[Laws by Plato]@TWC D-Link bookLaws BOOK I 8/21
Now the legislator ought to have considered that this was equally true of pleasure; he should have said to himself, that if our citizens are from their youth upward unacquainted with the greatest pleasures, and unused to endure amid the temptations of pleasure, and are not disciplined to refrain from all things evil, the sweet feeling of pleasure will overcome them just as fear would overcome the former class; and in another, and even a worse manner, they will be the slaves of those who are able to endure amid pleasures, and have had the opportunity of enjoying them, they being often the worst of mankind.
One half of their souls will be a slave, the other half free; and they will not be worthy to be called in the true sense men and freemen.
Tell me whether you assent to my words? CLEINIAS: On first hearing, what you say appears to be the truth; but to be hasty in coming to a conclusion about such important matters would be very childish and simple. ATHENIAN: Suppose, Cleinias and Megillus, that we consider the virtue which follows next of those which we intended to discuss (for after courage comes temperance), what institutions shall we find relating to temperance, either in Crete or Lacedaemon, which, like your military institutions, differ from those of any ordinary state. MEGILLUS: That is not an easy question to answer; still I should say that the common meals and gymnastic exercises have been excellently devised for the promotion both of temperance and courage. ATHENIAN: There seems to be a difficulty, Stranger, with regard to states, in making words and facts coincide so that there can be no dispute about them.

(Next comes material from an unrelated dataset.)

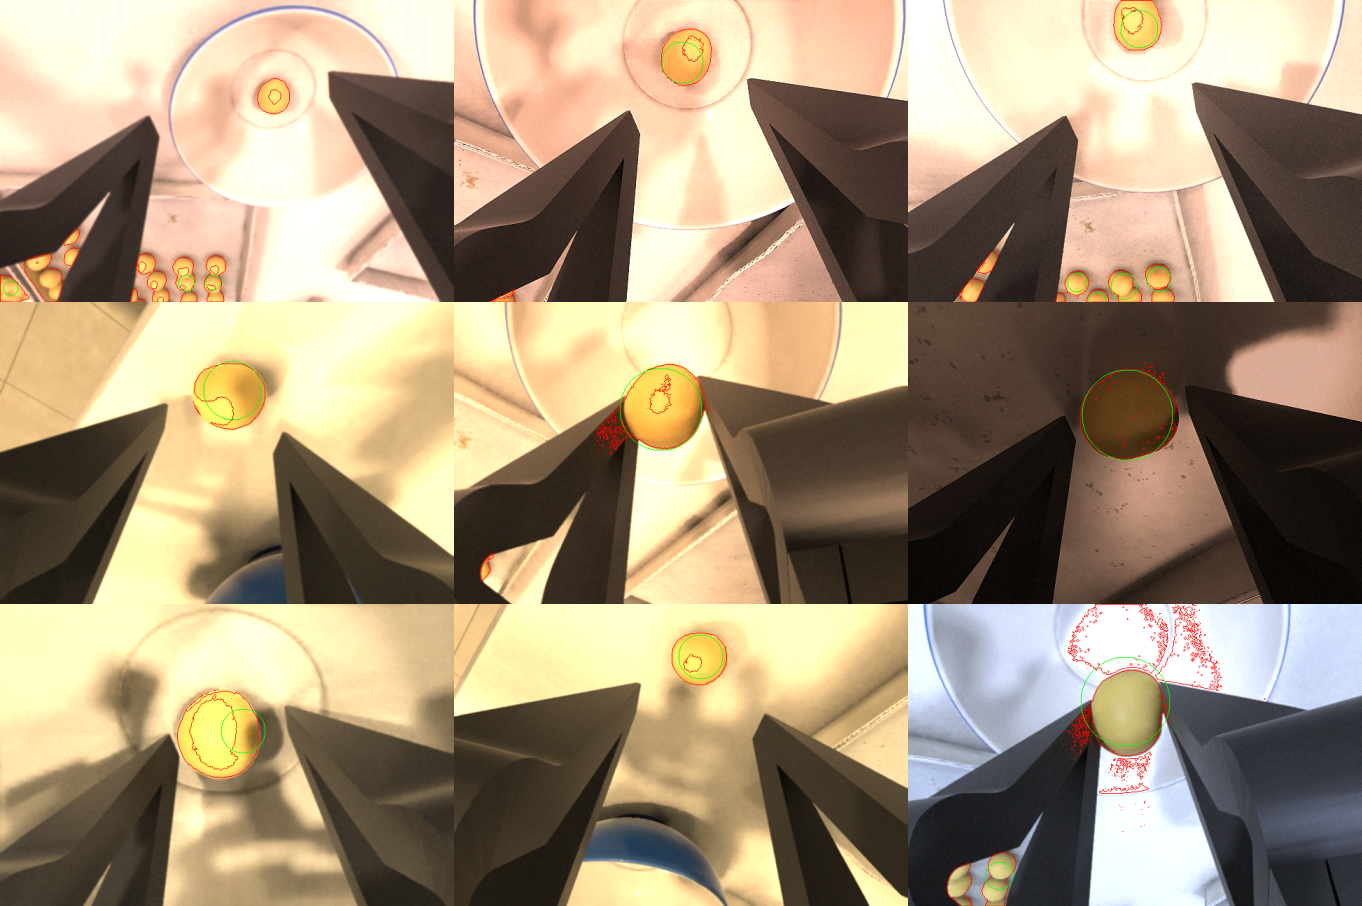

As in the human body, the regimen which does good in one way does harm in another; and we can hardly say that any one course of treatment is adapted to a particular constitution.
Now the gymnasia and common meals do a great deal of good, and yet they are a source of evil in civil troubles; as is shown in the case of the Milesian, and Boeotian, and Thurian youth, among whom these institutions seem always to have had a tendency to degrade the ancient and natural custom of love below the level, not only of man, but of the beasts.